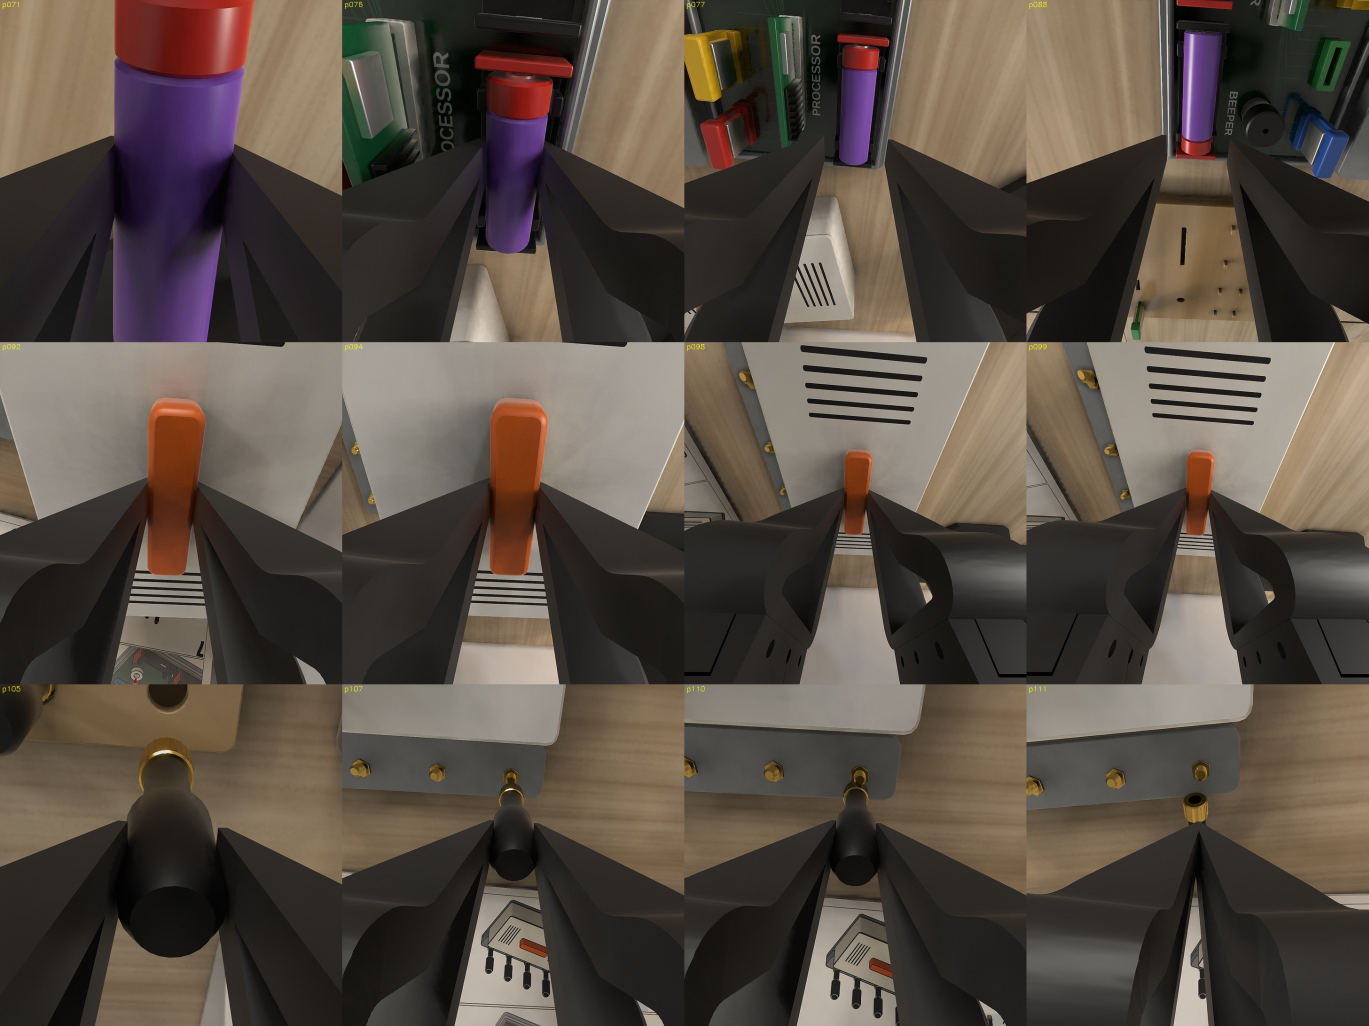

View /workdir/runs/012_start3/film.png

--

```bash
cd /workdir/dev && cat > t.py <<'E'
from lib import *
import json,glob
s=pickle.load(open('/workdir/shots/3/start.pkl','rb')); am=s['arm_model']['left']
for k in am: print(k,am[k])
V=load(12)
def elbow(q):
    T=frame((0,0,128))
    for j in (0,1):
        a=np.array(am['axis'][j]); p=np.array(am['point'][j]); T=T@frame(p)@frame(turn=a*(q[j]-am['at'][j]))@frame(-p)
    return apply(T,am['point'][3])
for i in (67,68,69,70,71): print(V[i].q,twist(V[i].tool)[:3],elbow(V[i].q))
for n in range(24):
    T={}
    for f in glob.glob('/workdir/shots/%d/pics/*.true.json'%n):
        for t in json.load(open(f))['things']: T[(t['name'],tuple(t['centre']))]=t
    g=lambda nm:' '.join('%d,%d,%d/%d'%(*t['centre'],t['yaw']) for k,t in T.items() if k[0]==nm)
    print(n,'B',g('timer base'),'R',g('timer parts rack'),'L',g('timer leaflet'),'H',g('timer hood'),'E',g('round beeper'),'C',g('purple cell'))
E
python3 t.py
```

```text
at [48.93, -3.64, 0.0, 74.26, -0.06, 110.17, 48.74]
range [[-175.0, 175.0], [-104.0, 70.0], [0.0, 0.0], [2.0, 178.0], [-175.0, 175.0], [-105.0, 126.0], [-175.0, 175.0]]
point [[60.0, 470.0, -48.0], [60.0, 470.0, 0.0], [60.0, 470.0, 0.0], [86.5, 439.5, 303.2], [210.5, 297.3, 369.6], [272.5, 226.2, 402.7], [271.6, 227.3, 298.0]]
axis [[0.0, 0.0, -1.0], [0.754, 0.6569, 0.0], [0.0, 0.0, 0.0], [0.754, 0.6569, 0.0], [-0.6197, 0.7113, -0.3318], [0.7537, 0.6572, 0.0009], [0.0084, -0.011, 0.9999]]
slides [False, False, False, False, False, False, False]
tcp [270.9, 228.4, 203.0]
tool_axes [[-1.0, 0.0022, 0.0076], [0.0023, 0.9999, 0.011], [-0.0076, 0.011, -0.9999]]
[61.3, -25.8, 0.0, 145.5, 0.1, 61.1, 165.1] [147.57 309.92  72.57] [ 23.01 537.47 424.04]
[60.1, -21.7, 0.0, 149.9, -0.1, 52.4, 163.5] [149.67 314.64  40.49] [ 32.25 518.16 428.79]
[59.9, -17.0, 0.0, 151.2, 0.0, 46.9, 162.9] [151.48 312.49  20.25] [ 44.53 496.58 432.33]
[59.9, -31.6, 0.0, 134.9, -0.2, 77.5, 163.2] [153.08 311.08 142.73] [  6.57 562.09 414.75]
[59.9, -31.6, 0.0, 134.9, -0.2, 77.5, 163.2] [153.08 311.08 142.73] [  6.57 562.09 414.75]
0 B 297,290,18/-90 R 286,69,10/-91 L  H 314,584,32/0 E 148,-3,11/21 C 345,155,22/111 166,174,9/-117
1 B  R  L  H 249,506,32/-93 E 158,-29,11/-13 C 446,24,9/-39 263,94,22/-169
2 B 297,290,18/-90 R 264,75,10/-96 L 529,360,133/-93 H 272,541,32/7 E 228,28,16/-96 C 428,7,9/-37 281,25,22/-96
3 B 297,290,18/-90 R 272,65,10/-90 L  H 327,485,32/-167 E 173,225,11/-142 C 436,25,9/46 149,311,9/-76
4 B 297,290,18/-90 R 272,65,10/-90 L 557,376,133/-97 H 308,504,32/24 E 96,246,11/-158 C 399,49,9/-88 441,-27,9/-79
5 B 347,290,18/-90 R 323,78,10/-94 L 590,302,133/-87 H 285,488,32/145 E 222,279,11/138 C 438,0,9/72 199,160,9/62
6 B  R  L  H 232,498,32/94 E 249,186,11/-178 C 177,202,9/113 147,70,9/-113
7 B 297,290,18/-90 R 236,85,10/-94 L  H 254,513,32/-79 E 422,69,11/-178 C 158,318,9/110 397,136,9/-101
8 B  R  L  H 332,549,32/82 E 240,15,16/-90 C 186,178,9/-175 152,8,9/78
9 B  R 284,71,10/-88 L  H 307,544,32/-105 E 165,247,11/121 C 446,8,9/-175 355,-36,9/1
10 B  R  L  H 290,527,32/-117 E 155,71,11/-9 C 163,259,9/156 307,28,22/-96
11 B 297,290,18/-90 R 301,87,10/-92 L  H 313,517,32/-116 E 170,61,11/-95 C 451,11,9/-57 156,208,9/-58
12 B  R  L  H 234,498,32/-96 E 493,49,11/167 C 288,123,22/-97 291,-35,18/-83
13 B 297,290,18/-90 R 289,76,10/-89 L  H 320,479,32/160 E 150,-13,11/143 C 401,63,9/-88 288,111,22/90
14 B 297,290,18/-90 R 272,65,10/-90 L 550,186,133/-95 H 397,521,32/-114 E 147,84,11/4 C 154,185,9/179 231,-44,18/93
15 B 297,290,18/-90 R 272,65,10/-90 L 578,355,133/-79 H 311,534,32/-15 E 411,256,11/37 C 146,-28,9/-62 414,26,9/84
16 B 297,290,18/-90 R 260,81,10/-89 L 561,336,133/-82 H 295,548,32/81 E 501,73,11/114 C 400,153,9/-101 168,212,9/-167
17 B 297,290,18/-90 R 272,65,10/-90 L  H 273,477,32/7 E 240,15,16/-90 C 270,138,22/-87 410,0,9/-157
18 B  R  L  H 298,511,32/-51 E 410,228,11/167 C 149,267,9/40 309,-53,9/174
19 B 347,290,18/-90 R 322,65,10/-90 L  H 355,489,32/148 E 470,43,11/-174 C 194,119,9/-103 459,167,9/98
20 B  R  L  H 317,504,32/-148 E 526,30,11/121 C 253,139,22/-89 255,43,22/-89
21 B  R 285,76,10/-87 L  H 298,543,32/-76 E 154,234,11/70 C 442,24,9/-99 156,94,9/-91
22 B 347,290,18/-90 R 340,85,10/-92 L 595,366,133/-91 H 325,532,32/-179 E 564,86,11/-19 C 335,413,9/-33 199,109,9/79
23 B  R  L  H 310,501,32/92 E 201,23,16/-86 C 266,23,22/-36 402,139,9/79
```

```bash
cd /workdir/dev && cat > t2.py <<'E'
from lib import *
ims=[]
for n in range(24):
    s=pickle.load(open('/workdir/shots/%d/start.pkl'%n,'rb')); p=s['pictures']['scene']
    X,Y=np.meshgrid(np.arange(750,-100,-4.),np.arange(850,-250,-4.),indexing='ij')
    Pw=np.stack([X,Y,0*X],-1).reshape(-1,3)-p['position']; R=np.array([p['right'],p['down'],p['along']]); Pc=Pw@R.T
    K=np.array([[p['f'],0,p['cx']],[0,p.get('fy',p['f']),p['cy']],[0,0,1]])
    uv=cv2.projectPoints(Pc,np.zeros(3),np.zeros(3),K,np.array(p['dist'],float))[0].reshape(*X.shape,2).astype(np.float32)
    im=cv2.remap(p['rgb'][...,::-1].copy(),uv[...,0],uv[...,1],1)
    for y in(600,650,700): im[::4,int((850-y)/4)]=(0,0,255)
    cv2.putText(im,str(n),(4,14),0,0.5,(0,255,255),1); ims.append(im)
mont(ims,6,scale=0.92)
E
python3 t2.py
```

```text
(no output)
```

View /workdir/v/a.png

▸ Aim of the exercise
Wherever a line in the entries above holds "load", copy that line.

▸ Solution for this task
s=pickle.load(open('/workdir/shots/3/start.pkl','rb')); am=s['arm_model']['left']
V=load(12)
        for t in json.load(open(f))['things']: T[(t['name'],tuple(t['centre']))]=t
    s=pickle.load(open('/workdir/shots/%d/start.pkl'%n,'rb')); p=s['pictures']['scene']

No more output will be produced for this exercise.